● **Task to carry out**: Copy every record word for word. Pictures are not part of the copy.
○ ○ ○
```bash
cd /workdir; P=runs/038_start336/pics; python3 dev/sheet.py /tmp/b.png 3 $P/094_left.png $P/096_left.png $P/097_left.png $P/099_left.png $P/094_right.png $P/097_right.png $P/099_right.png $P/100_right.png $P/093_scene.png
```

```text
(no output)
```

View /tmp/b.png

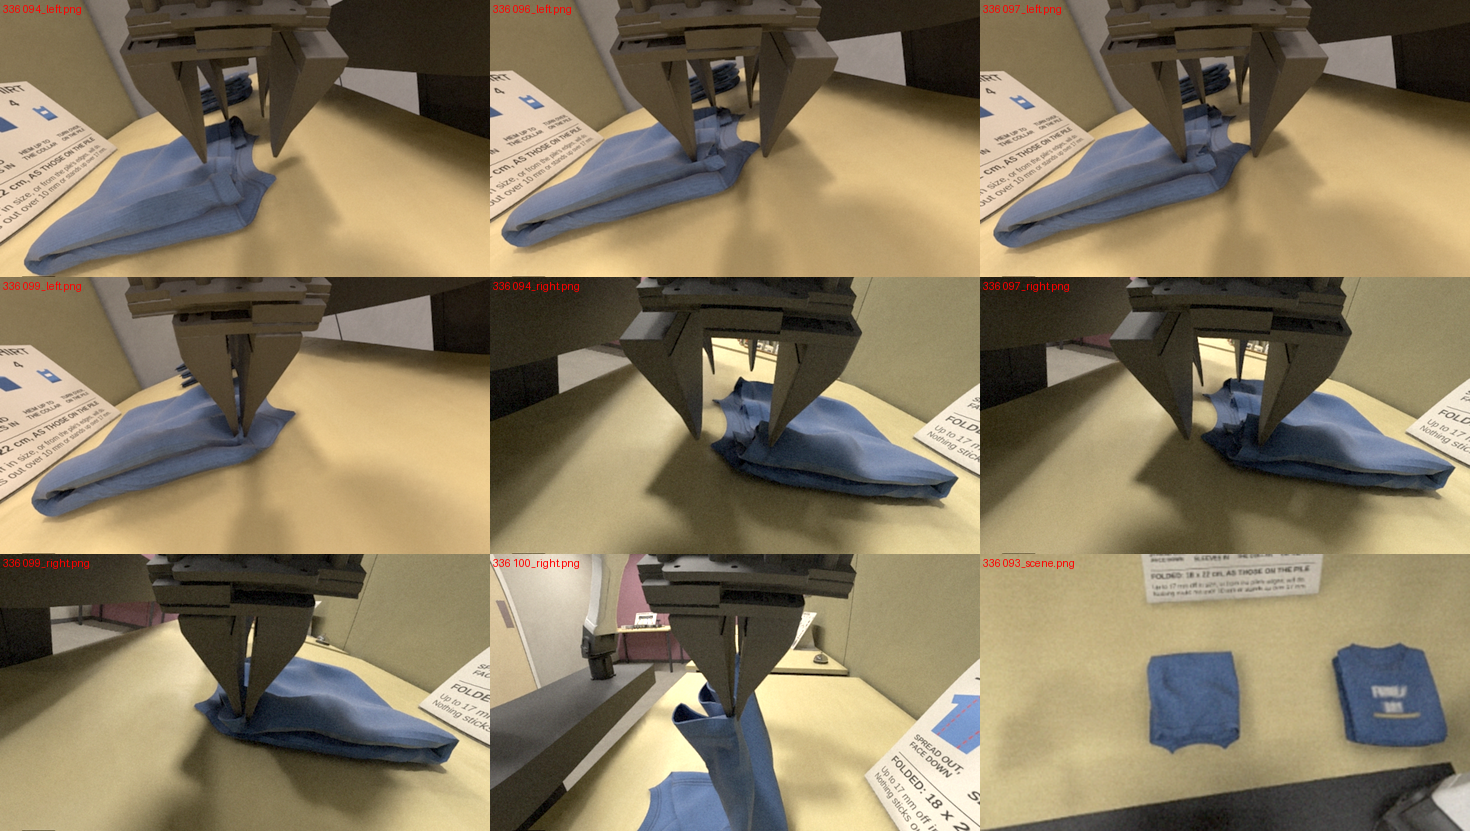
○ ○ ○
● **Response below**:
```bash
cd /workdir; P=runs/038_start336/pics; python3 dev/sheet.py /tmp/b.png 3 $P/094_left.png $P/096_left.png $P/097_left.png $P/099_left.png $P/094_right.png $P/097_right.png $P/099_right.png $P/100_right.png $P/093_scene.png
```

```text
(no output)
```

View /tmp/b.png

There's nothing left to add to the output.